Standard CGL and E&O policies are quietly carving out AI harm. Here is the new affirmative market, who needs it, and how it ties to AB 316 and the EU PLD.

Why AI liability insurance suddenly became its own market

AI liability insurance became a standalone product category in 2026 because the standard policies most enterprises already own — commercial general liability (CGL), errors and omissions (E&O), and tech E&O — are being actively rewritten to exclude AI-caused harm. The coverage you assumed was implicit is being deleted at renewal, and a new set of specialist insurers has stepped in to sell it back to you explicitly.
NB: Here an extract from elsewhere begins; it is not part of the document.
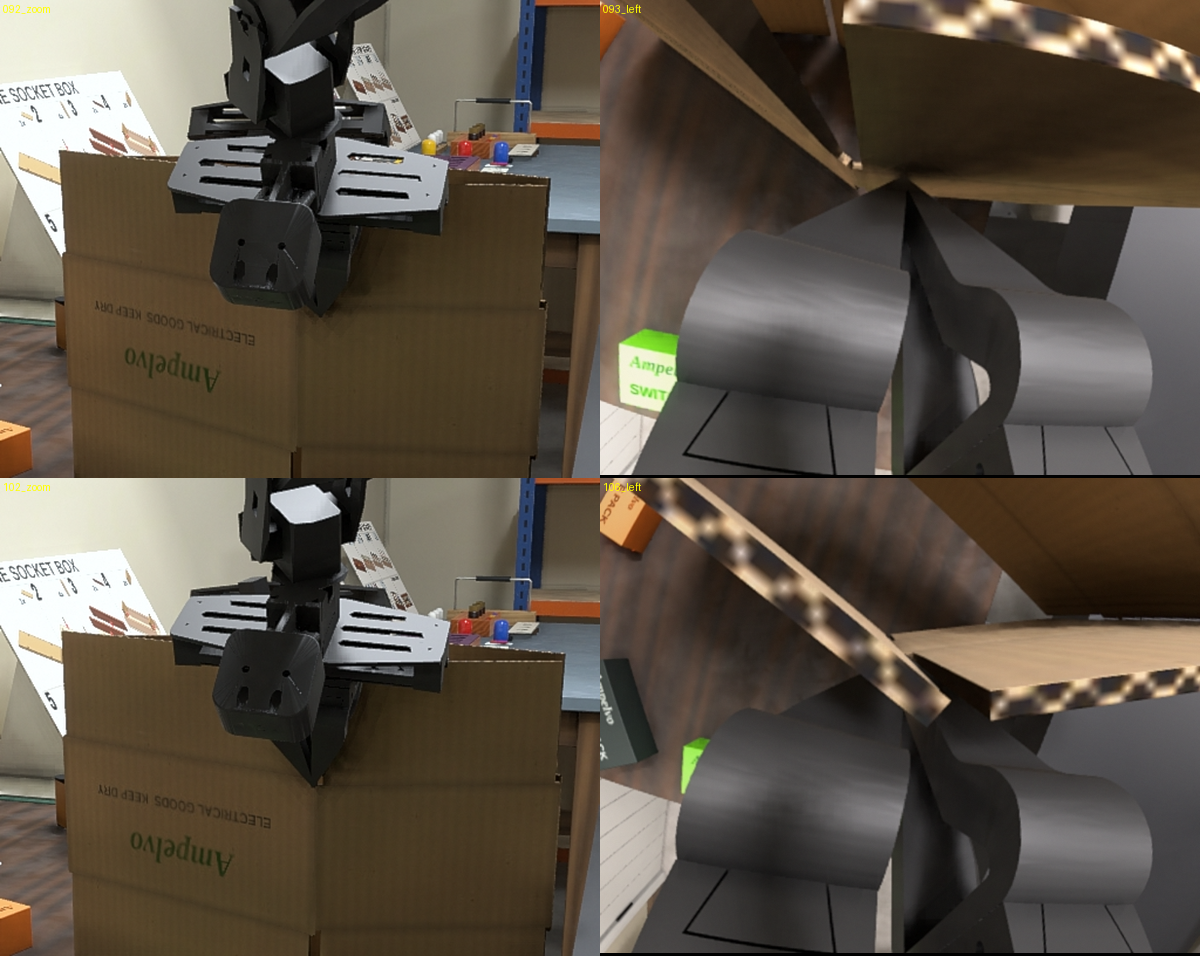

The trigger was the death of what underwriters call “silent AI” — the gray zone where a general policy might or might not respond to an AI-driven loss. Through 2025 and into 2026, large carriers moved to remove that ambiguity in their own favor. According to reporting by CSO Online, Berkshire Hathaway, Chubb, and Travelers asked state regulators to exclude AI-related damages from general liability policies, and regulators approved more than 80% of those requests; AIG, W. R. Berkley, and Great American Insurance filed similar requests to constrain liability for claims arising from chatbots and other automated products.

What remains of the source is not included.